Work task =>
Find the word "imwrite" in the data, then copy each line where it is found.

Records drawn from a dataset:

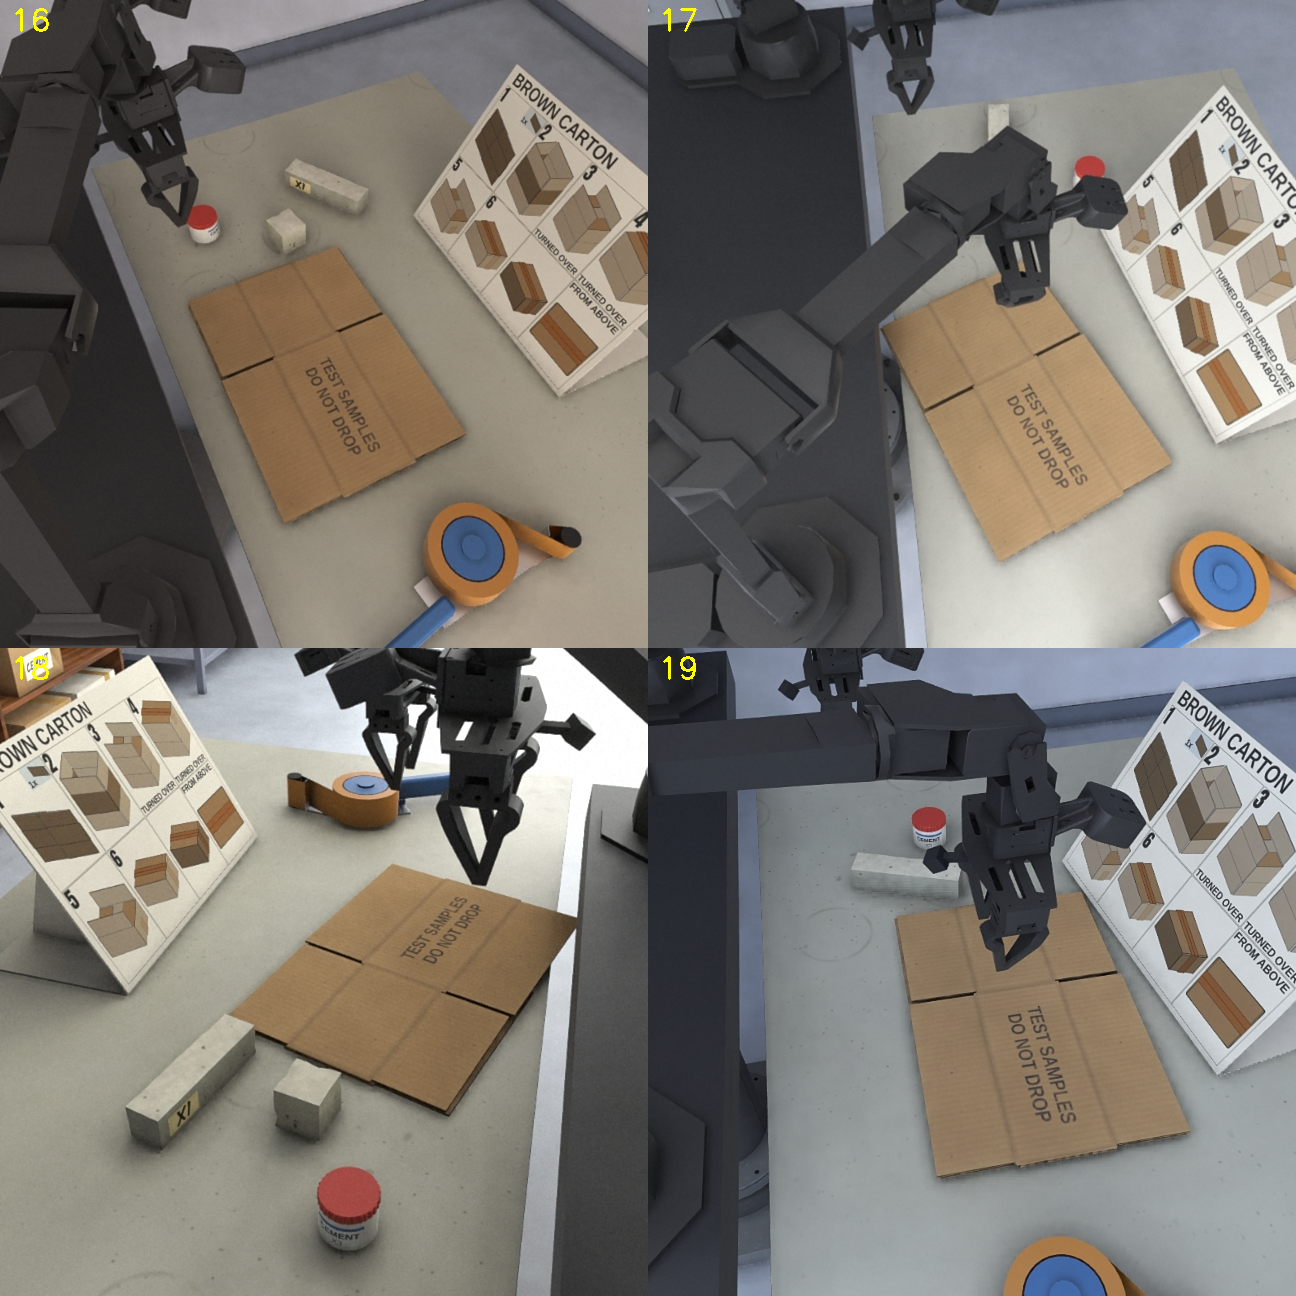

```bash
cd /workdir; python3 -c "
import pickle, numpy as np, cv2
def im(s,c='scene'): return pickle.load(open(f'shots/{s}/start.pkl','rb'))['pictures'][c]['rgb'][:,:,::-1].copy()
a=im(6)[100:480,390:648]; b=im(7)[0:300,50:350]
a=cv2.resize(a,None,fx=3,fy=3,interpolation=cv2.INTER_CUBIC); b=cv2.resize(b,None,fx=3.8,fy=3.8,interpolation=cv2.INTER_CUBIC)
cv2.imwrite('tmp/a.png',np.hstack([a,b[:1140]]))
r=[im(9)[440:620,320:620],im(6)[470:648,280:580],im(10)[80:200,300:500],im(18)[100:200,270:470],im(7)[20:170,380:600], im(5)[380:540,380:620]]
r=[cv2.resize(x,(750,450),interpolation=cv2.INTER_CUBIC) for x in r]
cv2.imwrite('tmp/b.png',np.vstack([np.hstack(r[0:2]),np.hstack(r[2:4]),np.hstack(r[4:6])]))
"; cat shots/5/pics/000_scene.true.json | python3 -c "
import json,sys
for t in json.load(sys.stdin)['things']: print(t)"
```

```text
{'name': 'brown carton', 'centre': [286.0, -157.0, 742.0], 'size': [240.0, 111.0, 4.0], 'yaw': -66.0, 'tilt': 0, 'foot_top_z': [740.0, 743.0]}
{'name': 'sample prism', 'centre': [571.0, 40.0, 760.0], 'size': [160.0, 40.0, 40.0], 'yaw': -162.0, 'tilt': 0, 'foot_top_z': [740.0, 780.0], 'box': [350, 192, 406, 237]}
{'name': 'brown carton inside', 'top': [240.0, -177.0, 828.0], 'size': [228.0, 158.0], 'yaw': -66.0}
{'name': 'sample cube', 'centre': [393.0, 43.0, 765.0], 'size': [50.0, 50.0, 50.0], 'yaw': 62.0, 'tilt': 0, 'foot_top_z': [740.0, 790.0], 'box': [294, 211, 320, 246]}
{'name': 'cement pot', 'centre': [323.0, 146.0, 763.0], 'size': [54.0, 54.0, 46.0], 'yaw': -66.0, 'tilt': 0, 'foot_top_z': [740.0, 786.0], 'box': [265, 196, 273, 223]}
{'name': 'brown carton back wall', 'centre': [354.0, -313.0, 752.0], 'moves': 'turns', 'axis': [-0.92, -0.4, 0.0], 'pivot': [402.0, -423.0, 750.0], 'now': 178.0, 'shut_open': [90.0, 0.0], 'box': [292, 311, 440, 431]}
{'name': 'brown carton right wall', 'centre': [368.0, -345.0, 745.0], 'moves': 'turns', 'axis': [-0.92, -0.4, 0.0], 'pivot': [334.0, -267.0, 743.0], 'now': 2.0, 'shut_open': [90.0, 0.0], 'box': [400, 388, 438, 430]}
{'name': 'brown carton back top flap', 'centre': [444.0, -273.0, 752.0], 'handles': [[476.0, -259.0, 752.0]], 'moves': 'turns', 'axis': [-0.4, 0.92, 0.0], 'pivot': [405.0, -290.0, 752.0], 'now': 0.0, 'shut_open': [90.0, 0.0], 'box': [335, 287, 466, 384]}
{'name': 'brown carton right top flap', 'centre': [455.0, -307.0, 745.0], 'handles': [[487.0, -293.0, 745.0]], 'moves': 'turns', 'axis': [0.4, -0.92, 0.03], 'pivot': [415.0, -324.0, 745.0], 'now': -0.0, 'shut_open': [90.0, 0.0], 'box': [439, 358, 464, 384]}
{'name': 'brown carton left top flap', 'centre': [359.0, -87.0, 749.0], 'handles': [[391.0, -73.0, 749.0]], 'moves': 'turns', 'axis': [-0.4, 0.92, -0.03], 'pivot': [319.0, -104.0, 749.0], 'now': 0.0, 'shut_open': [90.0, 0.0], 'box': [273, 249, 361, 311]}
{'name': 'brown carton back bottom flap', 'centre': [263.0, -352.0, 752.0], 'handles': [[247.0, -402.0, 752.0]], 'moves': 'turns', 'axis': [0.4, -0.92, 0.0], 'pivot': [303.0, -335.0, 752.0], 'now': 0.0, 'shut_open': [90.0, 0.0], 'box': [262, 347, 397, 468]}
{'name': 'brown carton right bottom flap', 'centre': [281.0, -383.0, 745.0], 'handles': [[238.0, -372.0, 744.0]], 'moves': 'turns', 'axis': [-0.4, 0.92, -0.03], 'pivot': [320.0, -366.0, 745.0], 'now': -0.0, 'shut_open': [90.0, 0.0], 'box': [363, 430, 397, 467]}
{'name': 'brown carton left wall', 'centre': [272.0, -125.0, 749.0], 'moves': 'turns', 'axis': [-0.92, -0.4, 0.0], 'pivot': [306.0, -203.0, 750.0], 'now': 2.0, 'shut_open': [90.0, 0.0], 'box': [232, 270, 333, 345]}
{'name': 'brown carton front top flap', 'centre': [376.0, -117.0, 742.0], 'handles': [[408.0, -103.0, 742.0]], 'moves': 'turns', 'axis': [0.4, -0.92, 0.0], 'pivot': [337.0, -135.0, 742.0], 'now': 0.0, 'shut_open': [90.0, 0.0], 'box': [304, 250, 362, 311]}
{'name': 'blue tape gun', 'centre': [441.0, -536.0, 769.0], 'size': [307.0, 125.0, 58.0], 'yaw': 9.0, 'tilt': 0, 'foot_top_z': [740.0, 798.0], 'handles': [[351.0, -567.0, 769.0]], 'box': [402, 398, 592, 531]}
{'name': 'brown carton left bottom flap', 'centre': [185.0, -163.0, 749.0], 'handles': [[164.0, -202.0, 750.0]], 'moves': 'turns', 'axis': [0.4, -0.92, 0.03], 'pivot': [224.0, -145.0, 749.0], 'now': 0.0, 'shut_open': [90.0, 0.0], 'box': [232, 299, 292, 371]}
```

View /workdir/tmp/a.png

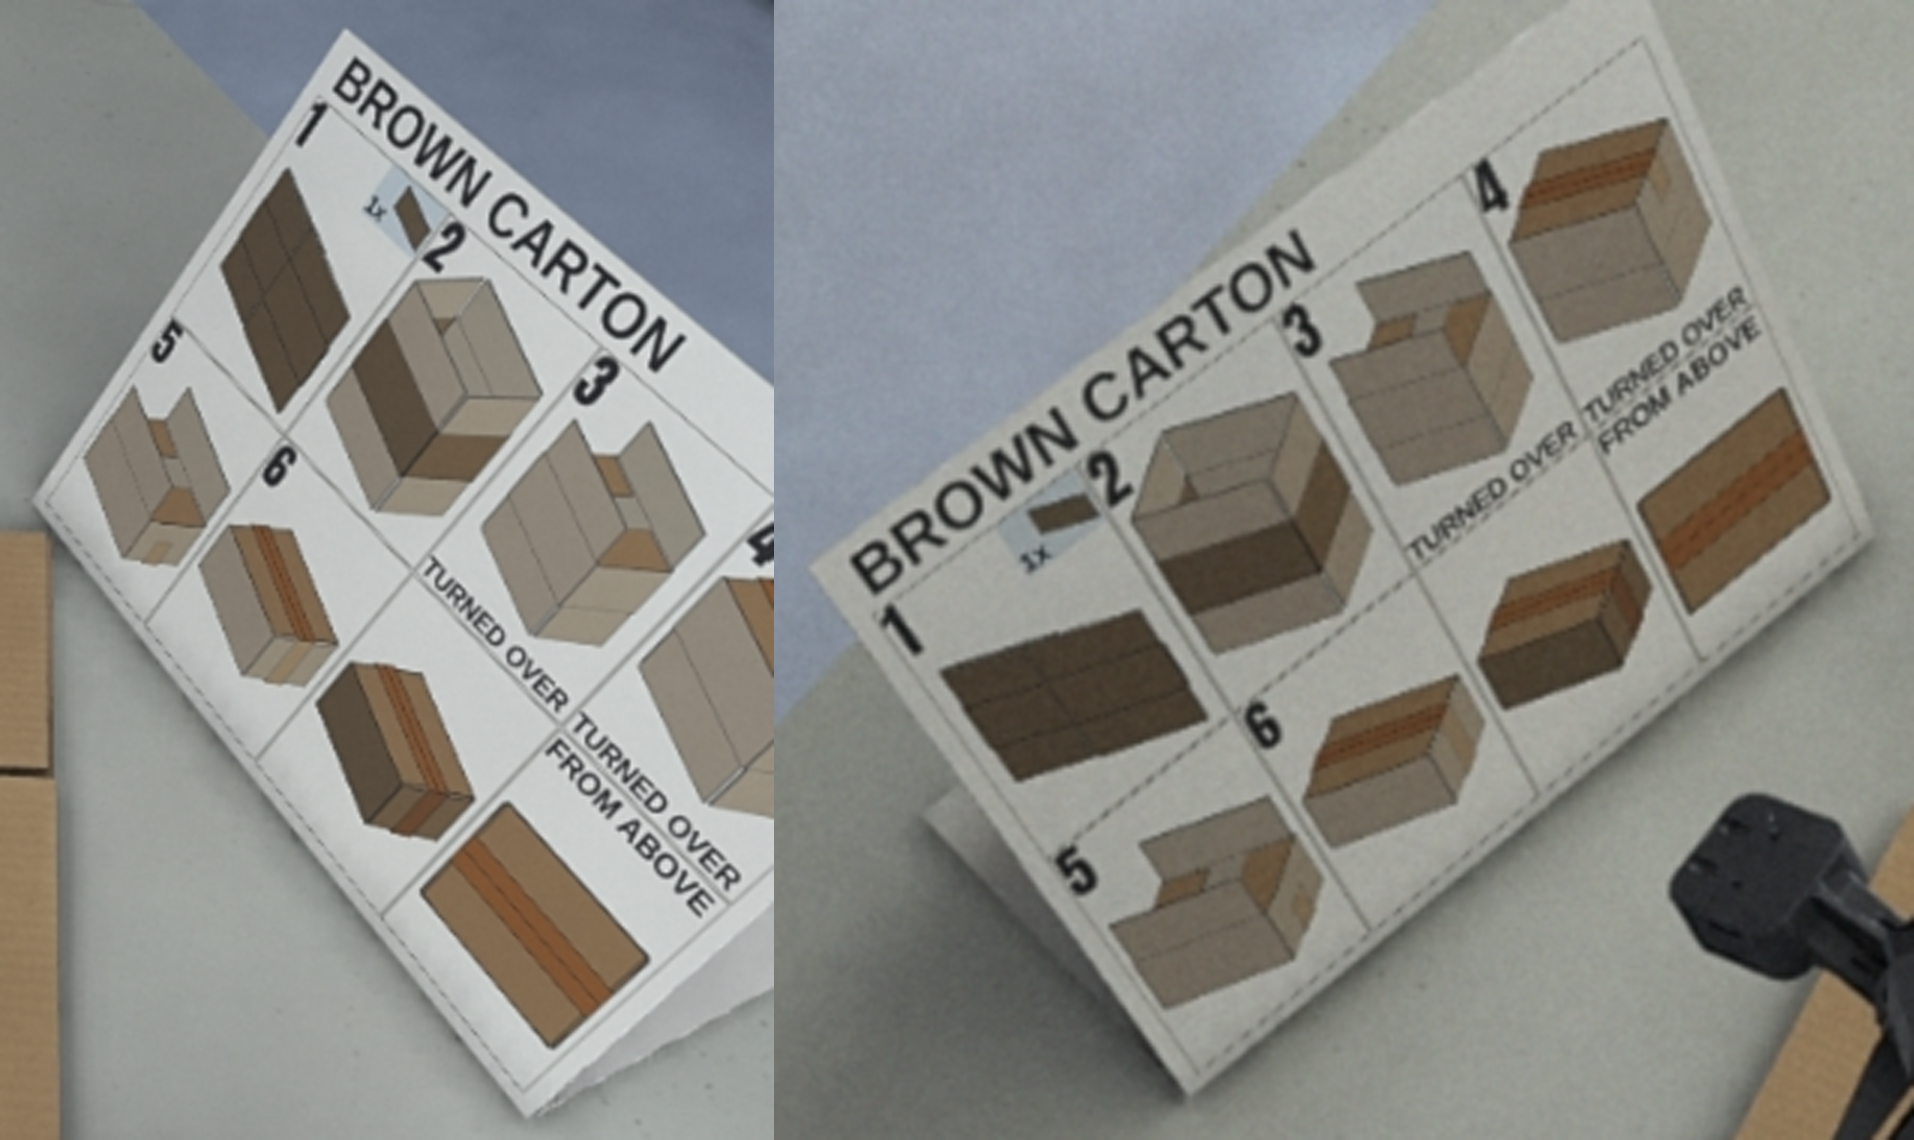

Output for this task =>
cv2.imwrite('tmp/a.png',np.hstack([a,b[:1140]]))
cv2.imwrite('tmp/b.png',np.vstack([np.hstack(r[0:2]),np.hstack(r[2:4]),np.hstack(r[4:6])]))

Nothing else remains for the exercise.